Examples of Closing Date in a sentence
For the period from and after the date of this Agreement to and including the Closing Date or the Option Closing Date, as applicable, in the reasonable judgment of the Representative there shall not have occurred any Material Adverse Change.
Except as set forth in the Registration Statement and the Prospectus, the Company has no knowledge of any facts or circumstances which lead it to believe that it will file for reorganization or liquidation under the bankruptcy or reorganization laws of any jurisdiction within one year from each Closing Date.
The Option Closing Date may be simultaneous with, but not earlier than, the Closing Date; and in the event that such time and date are simultaneous with the Closing Date, the term “Closing Date” shall refer to the time and date of delivery of the Firm Shares and Additional Shares.
Each Purchaser shall have performed and complied in all material respects with all of its covenants and agreements contained in this Agreement and in any other Transaction Agreement required to be performed or complied with on or prior to the Closing Date.

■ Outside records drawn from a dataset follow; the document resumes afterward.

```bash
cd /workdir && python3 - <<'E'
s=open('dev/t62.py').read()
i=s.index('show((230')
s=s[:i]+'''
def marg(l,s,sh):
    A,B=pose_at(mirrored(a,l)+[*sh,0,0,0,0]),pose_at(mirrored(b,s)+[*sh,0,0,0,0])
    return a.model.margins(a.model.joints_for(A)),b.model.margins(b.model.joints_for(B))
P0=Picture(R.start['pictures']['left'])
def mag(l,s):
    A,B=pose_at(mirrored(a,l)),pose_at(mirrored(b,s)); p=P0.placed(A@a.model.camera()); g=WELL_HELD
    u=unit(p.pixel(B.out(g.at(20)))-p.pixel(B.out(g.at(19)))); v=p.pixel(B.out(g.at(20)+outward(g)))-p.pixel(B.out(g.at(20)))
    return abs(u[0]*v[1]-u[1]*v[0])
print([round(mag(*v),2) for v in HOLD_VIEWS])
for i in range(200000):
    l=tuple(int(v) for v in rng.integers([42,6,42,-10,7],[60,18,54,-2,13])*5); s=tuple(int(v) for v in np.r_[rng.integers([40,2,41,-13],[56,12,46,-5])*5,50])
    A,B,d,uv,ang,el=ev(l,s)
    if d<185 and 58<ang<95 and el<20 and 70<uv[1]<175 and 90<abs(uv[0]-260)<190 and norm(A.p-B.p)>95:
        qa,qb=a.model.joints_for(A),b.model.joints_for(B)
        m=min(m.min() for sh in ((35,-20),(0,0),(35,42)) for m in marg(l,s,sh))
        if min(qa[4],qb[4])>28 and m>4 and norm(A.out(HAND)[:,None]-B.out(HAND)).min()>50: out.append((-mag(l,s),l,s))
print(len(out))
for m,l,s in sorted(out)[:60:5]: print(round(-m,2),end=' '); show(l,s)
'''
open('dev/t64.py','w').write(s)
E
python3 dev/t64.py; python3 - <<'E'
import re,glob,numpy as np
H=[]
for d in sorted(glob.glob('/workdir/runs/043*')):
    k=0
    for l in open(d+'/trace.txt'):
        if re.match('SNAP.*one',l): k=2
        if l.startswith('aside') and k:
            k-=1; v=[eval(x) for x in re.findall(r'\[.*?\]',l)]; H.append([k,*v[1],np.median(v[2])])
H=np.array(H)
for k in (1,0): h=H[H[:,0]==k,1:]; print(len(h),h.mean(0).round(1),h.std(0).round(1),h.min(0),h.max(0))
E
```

Based on the consolidated financial condition of the Company as of each Closing Date, after giving effect to the receipt by the Company of the proceeds from the sale of the Offered Securities hereunder, the current cash flow of the Company, together with the proceeds the Company would receive, were to liquidate all of its assets, after taking into account all anticipated uses of the cash, are sufficient to pay all amounts on or in respect of its liabilities when such amounts are required to be paid.